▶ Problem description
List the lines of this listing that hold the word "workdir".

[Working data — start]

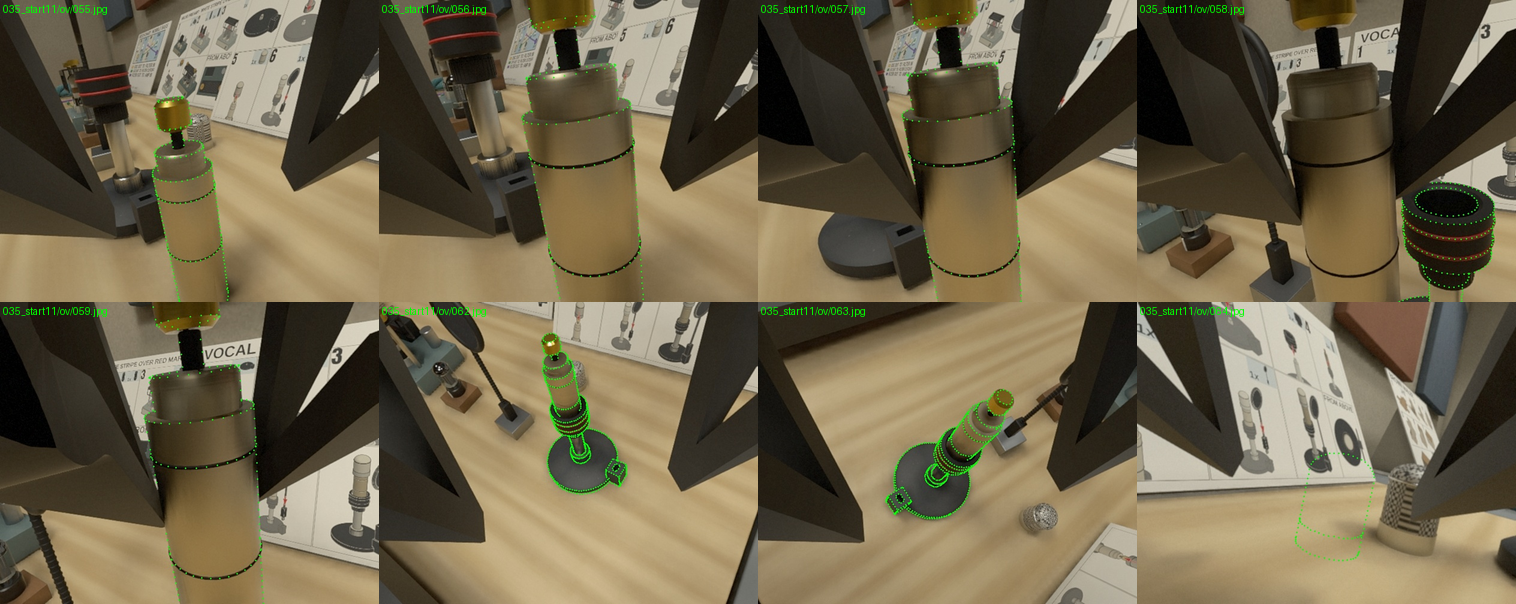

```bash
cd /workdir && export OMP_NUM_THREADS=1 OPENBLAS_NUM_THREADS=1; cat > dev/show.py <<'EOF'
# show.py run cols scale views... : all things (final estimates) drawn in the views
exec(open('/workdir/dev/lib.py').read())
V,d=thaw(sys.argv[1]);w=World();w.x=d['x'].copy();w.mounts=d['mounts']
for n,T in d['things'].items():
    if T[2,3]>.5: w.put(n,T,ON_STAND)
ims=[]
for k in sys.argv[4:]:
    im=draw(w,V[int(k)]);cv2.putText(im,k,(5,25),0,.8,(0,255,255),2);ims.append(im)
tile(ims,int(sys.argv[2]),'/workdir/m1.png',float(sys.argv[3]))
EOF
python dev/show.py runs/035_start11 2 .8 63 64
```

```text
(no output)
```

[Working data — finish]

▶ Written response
cd /workdir && export OMP_NUM_THREADS=1 OPENBLAS_NUM_THREADS=1; cat > dev/show.py <<'EOF'
exec(open('/workdir/dev/lib.py').read())
tile(ims,int(sys.argv[2]),'/workdir/m1.png',float(sys.argv[3]))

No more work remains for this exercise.